Deferred tax assets and liabilities are determined based on the difference between the financial statement and tax bases of assets and liabilities. Deferred tax assets or liabilities at the end of each period are determined using the tax rate expected to be in effect when taxes are actually paid or recovered. The Company accounts for the sale of its net state operating losses on a cash basis; therefore, it does not record an income tax benefit until the cash is received. The Company has adopted FASB Interpretation No. 48, Accounting for Uncertainty in Income Taxes, an Interpretation of SFAS No. 109 (“FIN 48”) effective January 1, 2007, and pursuant to its provisions classifies interest and penalties, if any, as a component of tax expense.
 

 
F-13

 
Share-Based Payment Awards
 
SFAS No. 123(R), Share-Based Payment (“SFAS 123(R)”), addresses all forms of share-based payment awards, including shares issued under employee stock purchase plans, stock options, restricted stock and stock appreciation rights. It requires companies to recognize in the statement of operations the grant-date fair value of stock options and other equity-based compensation issued to employees and directors.

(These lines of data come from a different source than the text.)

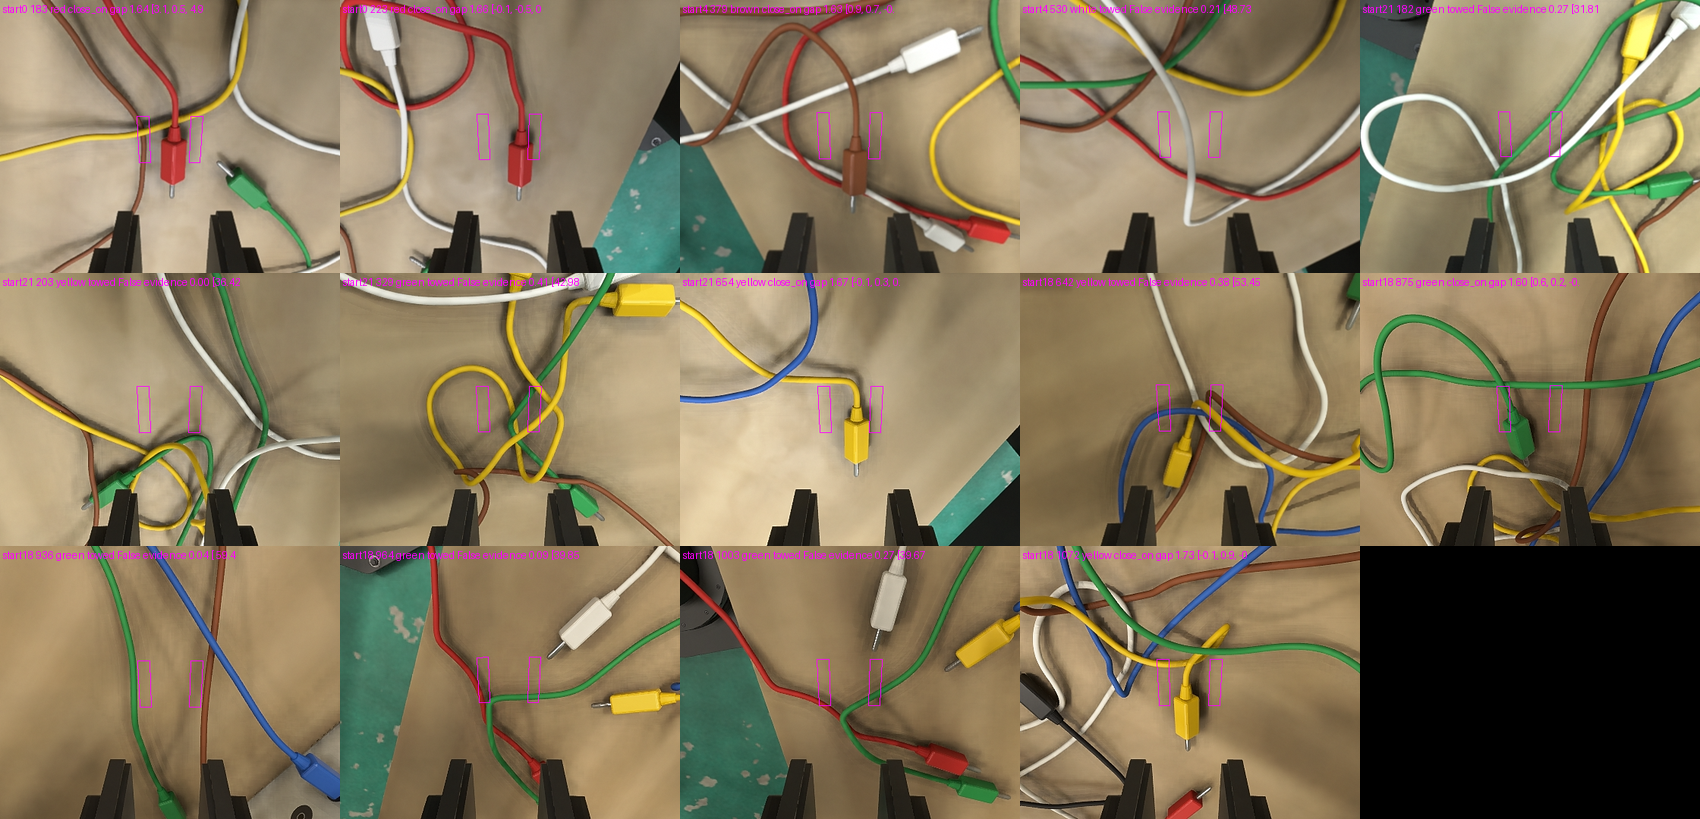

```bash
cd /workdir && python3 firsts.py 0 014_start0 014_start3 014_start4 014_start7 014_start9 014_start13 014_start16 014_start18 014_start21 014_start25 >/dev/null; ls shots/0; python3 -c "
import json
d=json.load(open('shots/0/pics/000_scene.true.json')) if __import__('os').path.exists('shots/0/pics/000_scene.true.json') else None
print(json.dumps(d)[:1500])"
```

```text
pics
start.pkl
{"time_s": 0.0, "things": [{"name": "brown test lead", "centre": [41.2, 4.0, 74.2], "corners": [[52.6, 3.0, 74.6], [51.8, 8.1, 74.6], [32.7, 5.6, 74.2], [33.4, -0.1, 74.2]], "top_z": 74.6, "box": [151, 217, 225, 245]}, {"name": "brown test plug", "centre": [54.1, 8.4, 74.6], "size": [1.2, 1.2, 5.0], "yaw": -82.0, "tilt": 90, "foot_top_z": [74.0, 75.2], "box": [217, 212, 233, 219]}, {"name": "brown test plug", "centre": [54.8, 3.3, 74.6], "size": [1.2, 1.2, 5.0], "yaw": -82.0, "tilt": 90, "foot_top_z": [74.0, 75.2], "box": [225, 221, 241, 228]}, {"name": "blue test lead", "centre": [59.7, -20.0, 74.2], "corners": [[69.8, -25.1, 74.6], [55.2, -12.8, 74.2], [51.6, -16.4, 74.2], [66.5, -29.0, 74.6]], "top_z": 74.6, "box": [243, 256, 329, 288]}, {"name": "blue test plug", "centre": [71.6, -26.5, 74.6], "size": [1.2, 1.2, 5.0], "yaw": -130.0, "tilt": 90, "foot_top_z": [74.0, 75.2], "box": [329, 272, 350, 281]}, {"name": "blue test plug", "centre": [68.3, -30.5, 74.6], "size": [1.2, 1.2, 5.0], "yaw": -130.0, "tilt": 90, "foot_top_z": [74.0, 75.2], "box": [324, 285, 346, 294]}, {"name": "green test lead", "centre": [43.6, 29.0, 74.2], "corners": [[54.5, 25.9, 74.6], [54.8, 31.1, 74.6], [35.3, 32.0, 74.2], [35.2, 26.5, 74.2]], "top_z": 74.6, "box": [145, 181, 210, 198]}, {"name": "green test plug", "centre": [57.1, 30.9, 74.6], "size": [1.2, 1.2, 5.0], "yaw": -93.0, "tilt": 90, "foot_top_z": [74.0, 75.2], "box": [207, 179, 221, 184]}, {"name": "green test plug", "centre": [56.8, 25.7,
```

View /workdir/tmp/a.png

The grant-date fair value of stock options is determined using the Black-Scholes valuation model. The fair value of share-based awards is recognized as compensation expense on a straight-line basis over the requisite service period, net of estimated forfeitures.  The Company relies primarily upon historical experience to estimate expected forfeitures and recognizes compensation expense on a straight-line basis from the date of the grant.  The Company issues new shares upon the exercise or vesting of share-based awards.
 
Recent Accounting Pronouncements
 
            In February 2008, the FASB issued FASB Staff Position 157-2, Effective Date of FASB Statement No. 157 (“FSP 157-2”), which delays the effective date of SFAS 157’s fair value measurement requirements for non-financial assets and liabilities that are not required or permitted to be measured at fair value on a recurring basis to fiscal years beginning after November 15, 2008. Non-recurring, non-financial assets and liabilities for which the Company has not applied the provisions of SFAS 157 include long-lived assets measured at fair value for an impairment assessment under FASB Statement No. 144, Accounting  for the Impairment or Disposal of Long-Lived Assets. Management does not expect the adoption of SFAS 157 for non-recurring, non-financial assets and liabilities to have a significant impact on the Company’s consolidated financial statements.

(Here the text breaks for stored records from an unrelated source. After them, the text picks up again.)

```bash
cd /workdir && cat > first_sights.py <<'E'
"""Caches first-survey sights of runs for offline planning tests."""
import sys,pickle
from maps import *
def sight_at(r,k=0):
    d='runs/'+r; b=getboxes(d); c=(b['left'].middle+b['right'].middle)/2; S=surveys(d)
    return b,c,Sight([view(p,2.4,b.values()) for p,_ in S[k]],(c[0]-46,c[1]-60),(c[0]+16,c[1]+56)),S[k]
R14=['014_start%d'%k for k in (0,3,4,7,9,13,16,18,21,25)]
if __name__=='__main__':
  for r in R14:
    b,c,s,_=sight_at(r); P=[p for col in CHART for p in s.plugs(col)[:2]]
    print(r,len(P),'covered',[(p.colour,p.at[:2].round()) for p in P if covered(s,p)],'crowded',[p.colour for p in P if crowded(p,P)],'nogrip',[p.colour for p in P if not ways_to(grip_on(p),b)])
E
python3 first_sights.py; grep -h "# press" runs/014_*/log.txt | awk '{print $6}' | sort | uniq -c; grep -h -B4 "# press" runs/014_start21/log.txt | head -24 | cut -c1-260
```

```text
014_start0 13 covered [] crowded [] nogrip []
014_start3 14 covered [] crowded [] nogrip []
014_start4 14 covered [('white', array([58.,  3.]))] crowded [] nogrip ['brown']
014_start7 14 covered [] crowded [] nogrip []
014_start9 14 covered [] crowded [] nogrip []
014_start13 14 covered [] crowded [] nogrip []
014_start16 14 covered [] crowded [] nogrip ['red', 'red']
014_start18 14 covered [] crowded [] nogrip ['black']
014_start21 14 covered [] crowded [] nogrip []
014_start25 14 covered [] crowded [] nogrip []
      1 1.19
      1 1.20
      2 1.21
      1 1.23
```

In February 2007, the FASB issued SFAS No. 159, The Fair Value Option for Financial Assets and Financial Liabilities (“SFAS 159”).  SFAS 159 permits entities to measure many financial instruments and certain other items at fair value on specified election dates.  Under SFAS 159, any unrealized holding gains and losses on items for which the fair value option has been elected are reported in earnings at each subsequent reporting date.  If elected, the fair value option (1) may be applied instrument by instrument, with a few exceptions, such as investments otherwise accounted for by the equity method; (2) is irrevocable (unless a new election date occurs); and (3) is applied only to entire instruments and not to portions of instruments. SFAS 159 is effective as of an entity’s first fiscal year that begins after November 15, 2007 (non-financial instruments deferred under SFAS 159 to fiscal years beginning after November 15, 2008).  The adoption of SFAS 159 did not have any impact on the Company’s results of operations or financial position.
 
In June 2007, the FASB approved Emerging Issues Task Force Issue No. 07-03, Accounting for Nonrefundable Advance Payments for Goods or Services to be Used in Future Research and Development Activities (“Issue No. 07-03”). Issue No. 07-03 requires that nonrefundable advance payments for future research and development activities be deferred and capitalized. Such amounts should be recognized as an expense as goods are delivered or the related services are performed. Issue No. 07-03 is effective for fiscal years beginning after December 15, 2007. The adoption of Issue No. 07-03 did not have any impact on the Company’s results of operations or financial position.

In April 2008, the FASB issued FSP 142-3, Determination of the Useful Life of Intangible Assets (“FSP 142-3”), which amends the list of factors an entity should consider in developing renewal or extension assumptions used in determining the useful life of recognized intangible assets under SFAS No. 142, Goodwill and Other Intangible Assets. The new guidance applies to (1) intangible assets that are acquired individually or with a group of other assets and (2) intangible assets acquired in both business combinations and asset acquisitions. Under FSP 142-3, entities estimating the useful life of a recognized intangible asset must consider their historical experience in renewing or extending similar arrangements or, in the absence of historical experience, must consider assumptions that market participants would use about renewal or extension. This FSP is effective for financial statements issued for fiscal years beginning after December 15, 2008, and interim periods within those fiscal years. The Company has not determined the impact that FSP 142-3 will have on its results of operations or financial position.
 
F-14

 
In June 2008, the Emerging Issues Task Force (“EITF”) issued EITF Issue 07-5, Determining Whether an Instrument(or Embedded Feature) Is Indexed to an Entity's Own Stock ("EITF 07-5"), to address concerns regarding the meaning of "indexed to an entity's own stock" contained in SFAS 133, Accounting for Derivative Instruments and Hedging Activities. This issue relates to the determination of whether a freestanding equity-linked instrument should be classified as equity or debt. If an instrument is classified as debt, it is valued at fair value, and this value is remeasured on an ongoing basis, with changes recorded on the statement of operations in each reporting period. EITF 07-5 is effective for financial statements for fiscal years beginning after December 15, 2008.  At December 31, 2008, the Company had warrants to purchase 838,446 shares of common stock outstanding that contain a “down-round” provision and the fair value of these warrants, based on utilizing a Black Scholes valuation model, was approximately $2,538,000. The value of these warrants will be reclassified from equity to a liability on January 1, 2009.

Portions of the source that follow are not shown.